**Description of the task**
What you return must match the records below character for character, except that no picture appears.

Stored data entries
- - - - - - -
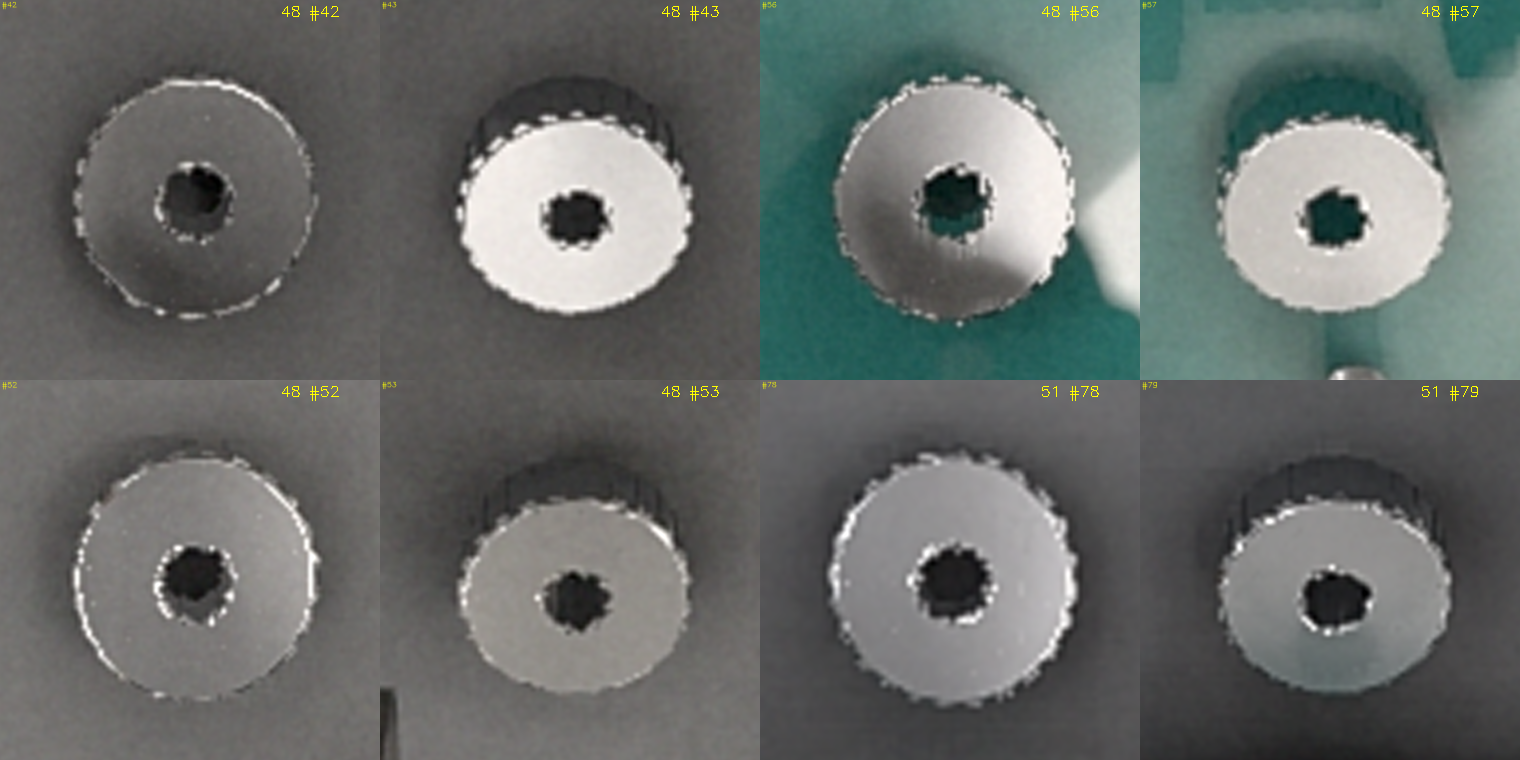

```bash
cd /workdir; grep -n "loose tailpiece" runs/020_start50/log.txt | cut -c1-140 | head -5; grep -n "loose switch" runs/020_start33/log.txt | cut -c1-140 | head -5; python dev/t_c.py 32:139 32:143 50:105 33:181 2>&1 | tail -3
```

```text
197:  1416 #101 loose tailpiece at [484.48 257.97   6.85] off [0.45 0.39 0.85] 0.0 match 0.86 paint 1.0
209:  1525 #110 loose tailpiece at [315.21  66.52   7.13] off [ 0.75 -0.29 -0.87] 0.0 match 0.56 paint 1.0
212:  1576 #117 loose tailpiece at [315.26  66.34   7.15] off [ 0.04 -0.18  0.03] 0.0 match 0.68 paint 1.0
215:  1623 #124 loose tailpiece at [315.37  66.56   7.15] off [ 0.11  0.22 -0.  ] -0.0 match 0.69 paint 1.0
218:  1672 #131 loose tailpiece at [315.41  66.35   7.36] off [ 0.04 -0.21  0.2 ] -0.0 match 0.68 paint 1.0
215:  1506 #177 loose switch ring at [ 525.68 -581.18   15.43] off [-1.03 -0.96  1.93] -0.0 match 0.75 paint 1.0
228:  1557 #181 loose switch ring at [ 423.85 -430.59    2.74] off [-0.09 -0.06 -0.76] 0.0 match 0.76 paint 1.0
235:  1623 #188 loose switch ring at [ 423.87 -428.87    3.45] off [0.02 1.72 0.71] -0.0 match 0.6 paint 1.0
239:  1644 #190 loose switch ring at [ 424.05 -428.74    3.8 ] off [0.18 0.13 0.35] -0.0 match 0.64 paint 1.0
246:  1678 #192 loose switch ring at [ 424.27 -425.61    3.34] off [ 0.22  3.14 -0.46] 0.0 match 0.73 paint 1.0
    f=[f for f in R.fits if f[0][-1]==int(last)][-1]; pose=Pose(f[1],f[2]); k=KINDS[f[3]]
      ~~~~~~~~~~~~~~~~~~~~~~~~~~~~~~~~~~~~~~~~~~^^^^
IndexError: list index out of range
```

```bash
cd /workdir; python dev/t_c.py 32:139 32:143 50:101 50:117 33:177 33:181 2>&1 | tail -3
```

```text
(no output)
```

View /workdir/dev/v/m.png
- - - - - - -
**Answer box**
```bash
cd /workdir; grep -n "loose tailpiece" runs/020_start50/log.txt | cut -c1-140 | head -5; grep -n "loose switch" runs/020_start33/log.txt | cut -c1-140 | head -5; python dev/t_c.py 32:139 32:143 50:105 33:181 2>&1 | tail -3
```

```text
197:  1416 #101 loose tailpiece at [484.48 257.97   6.85] off [0.45 0.39 0.85] 0.0 match 0.86 paint 1.0
209:  1525 #110 loose tailpiece at [315.21  66.52   7.13] off [ 0.75 -0.29 -0.87] 0.0 match 0.56 paint 1.0
212:  1576 #117 loose tailpiece at [315.26  66.34   7.15] off [ 0.04 -0.18  0.03] 0.0 match 0.68 paint 1.0
215:  1623 #124 loose tailpiece at [315.37  66.56   7.15] off [ 0.11  0.22 -0.  ] -0.0 match 0.69 paint 1.0
218:  1672 #131 loose tailpiece at [315.41  66.35   7.36] off [ 0.04 -0.21  0.2 ] -0.0 match 0.68 paint 1.0
215:  1506 #177 loose switch ring at [ 525.68 -581.18   15.43] off [-1.03 -0.96  1.93] -0.0 match 0.75 paint 1.0
228:  1557 #181 loose switch ring at [ 423.85 -430.59    2.74] off [-0.09 -0.06 -0.76] 0.0 match 0.76 paint 1.0
235:  1623 #188 loose switch ring at [ 423.87 -428.87    3.45] off [0.02 1.72 0.71] -0.0 match 0.6 paint 1.0
239:  1644 #190 loose switch ring at [ 424.05 -428.74    3.8 ] off [0.18 0.13 0.35] -0.0 match 0.64 paint 1.0
246:  1678 #192 loose switch ring at [ 424.27 -425.61    3.34] off [ 0.22  3.14 -0.46] 0.0 match 0.73 paint 1.0
    f=[f for f in R.fits if f[0][-1]==int(last)][-1]; pose=Pose(f[1],f[2]); k=KINDS[f[3]]
      ~~~~~~~~~~~~~~~~~~~~~~~~~~~~~~~~~~~~~~~~~~^^^^
IndexError: list index out of range
```

```bash
cd /workdir; python dev/t_c.py 32:139 32:143 50:101 50:117 33:177 33:181 2>&1 | tail -3
```

```text
(no output)
```

View /workdir/dev/v/m.png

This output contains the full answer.